Ce déplacement n’est pas seulement économique. Il est politique.
Quelle part consacrer à la protection immédiate du pouvoir d’achat et quelle part à l’investissement qui prépare la croissance future ? Faut-il privilégier les secteurs les plus productifs ou ceux qui créent le plus d’emplois ? Quels secteurs considérer comme stratégiques ? Où l’État doit-il intervenir et où l’entreprise peut-elle prendre le relais ?
Voilà quelques-unes des véritables différences que l’énumération des promesses peut masquer.
L’eau les rend presque physiques.
Le Maroc investit dans les barrages, le dessalement et les transferts entre bassins. Mais augmenter l’offre ne supprimera pas la nécessité d’arbitrer entre des usages qui peuvent entrer en concurrence. Agriculture, industrie, villes et préservation de la ressource ne pourront pas toujours être satisfaites simultanément.
La rareté transforme ainsi une politique technique en choix de société.
Il en va de même des territoires.
La transformation économique ne se déploie pas partout au même rythme. Les grands pôles industriels et urbains disposent d’infrastructures, d’investissements et d’opportunités que ne connaissent pas nécessairement certaines villes moyennes ou certains espaces ruraux.
Une politique peut donc réussir dans les statistiques nationales et laisser subsister un sentiment de distance dans certains territoires.
Les élections sont nationales. L’expérience de l’État reste profondément locale.
La jeunesse concentre toutes ces interrogations.
La nouvelle enquête du Haut-Commissariat au Plan montre que les 15-24 ans sont la tranche d’âge qui participe le moins au marché du travail. La campagne révèle parallèlement la difficulté des partis à convaincre une partie des jeunes électeurs.
On pourrait y voir seulement un problème d’emploi ou de communication politique.
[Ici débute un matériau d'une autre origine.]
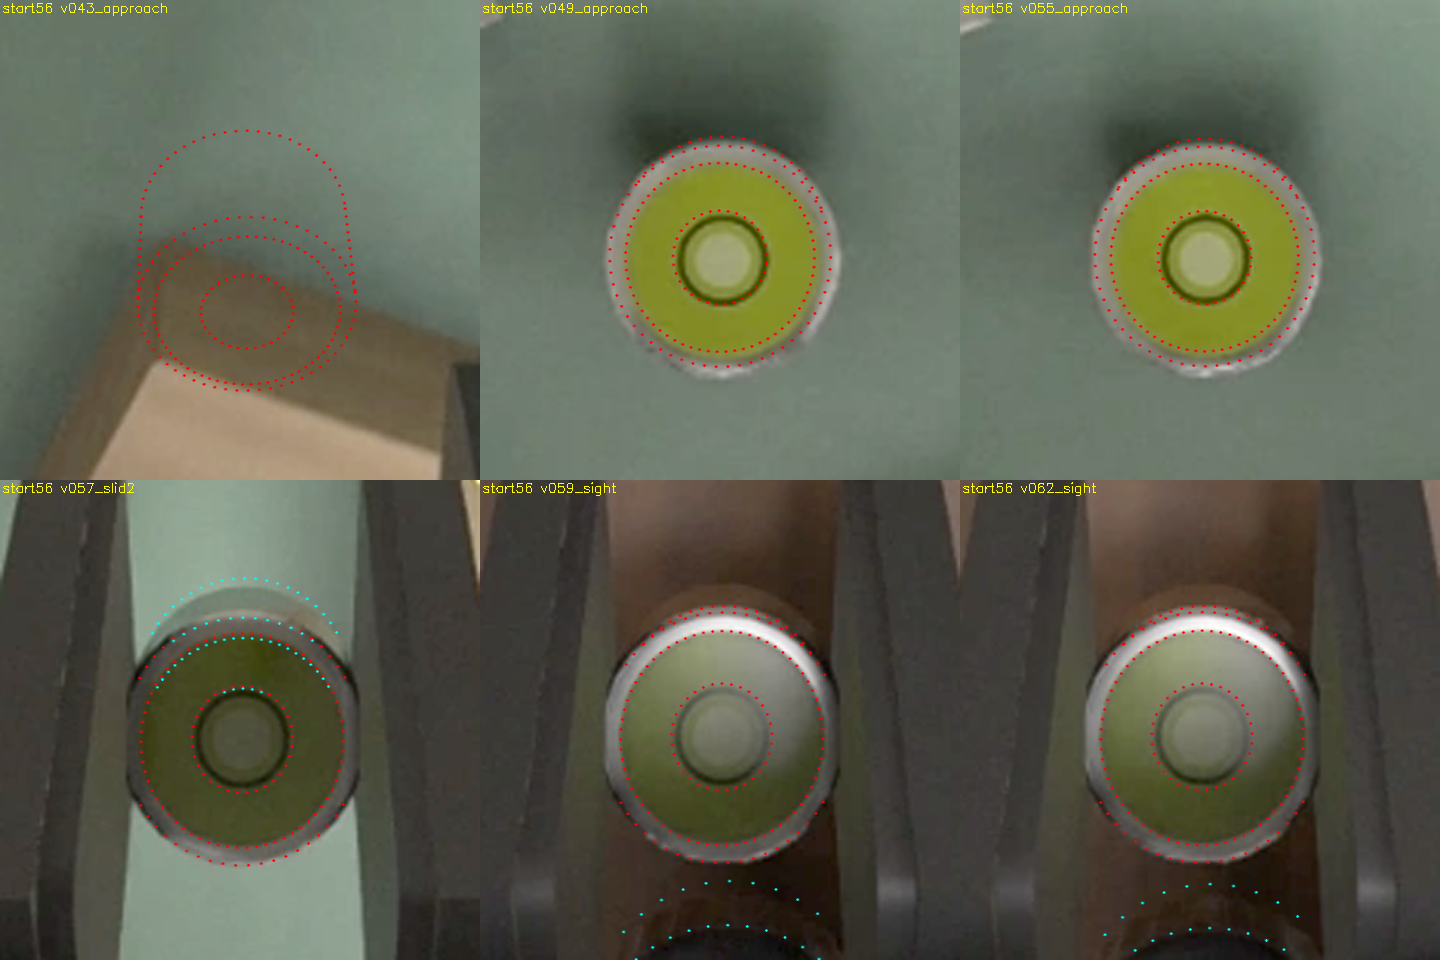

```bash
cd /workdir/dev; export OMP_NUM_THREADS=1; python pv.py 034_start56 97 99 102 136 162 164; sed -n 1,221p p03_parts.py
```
Ce serait manquer l’essentiel.
Ce qui est en jeu est la possibilité de se projeter.
Un pays peut être confiant dans son avenir collectif tout en laissant une partie de sa jeunesse incertaine de son avenir individuel. Lorsque ces deux perceptions s’éloignent, la croissance ne suffit plus à produire de la confiance.
Le véritable défi consiste alors à rendre crédible une idée simple : que la transformation du pays puisse aussi transformer une trajectoire personnelle.
Qu’étudier permette de progresser. Qu’entreprendre permette de grandir. Que travailler permette de mieux vivre. Et que l’endroit où l’on naît ne fixe pas trop tôt l’étendue des possibilités auxquelles on aura accès.
Cette ambition sera d’autant plus exigeante que l’intelligence artificielle commence à modifier le travail lui-même. Elle peut accroître la productivité, faire évoluer certaines compétences et créer de nouvelles activités. Elle peut aussi accentuer les écarts si l’accès aux compétences et aux technologies demeure inégal. Préparer les jeunes aux emplois existants ne suffira donc plus ; il faudra leur donner les moyens de s’adapter à ceux qui émergeront.
C’est là que 2030 prend son véritable sens.
Le monde regardera alors les infrastructures marocaines, ses villes, ses trains, ses capacités industrielles et sa faculté à organiser un événement planétaire.
Les Marocains regarderont également si leurs enfants trouvent une place dans cette transformation.
Si les services publics suivent le rythme des infrastructures
Si les territoires avancent suffisamment ensemble
Si la prospérité produit de la mobilité sociale et pas seulement davantage de richesse
Les élections du 23 septembre détermineront une majorité. Mais la législature qui s’ouvre accompagnera surtout une étape décisive de la transformation du pays.
Le Maroc a largement engagé celle de son économie. Son prochain défi sera de transformer davantage la puissance acquise en possibilités offertes.
La croissance nous dit jusqu’où avance un pays. Elle ne nous dit pas encore combien de ses citoyens avancent avec lui.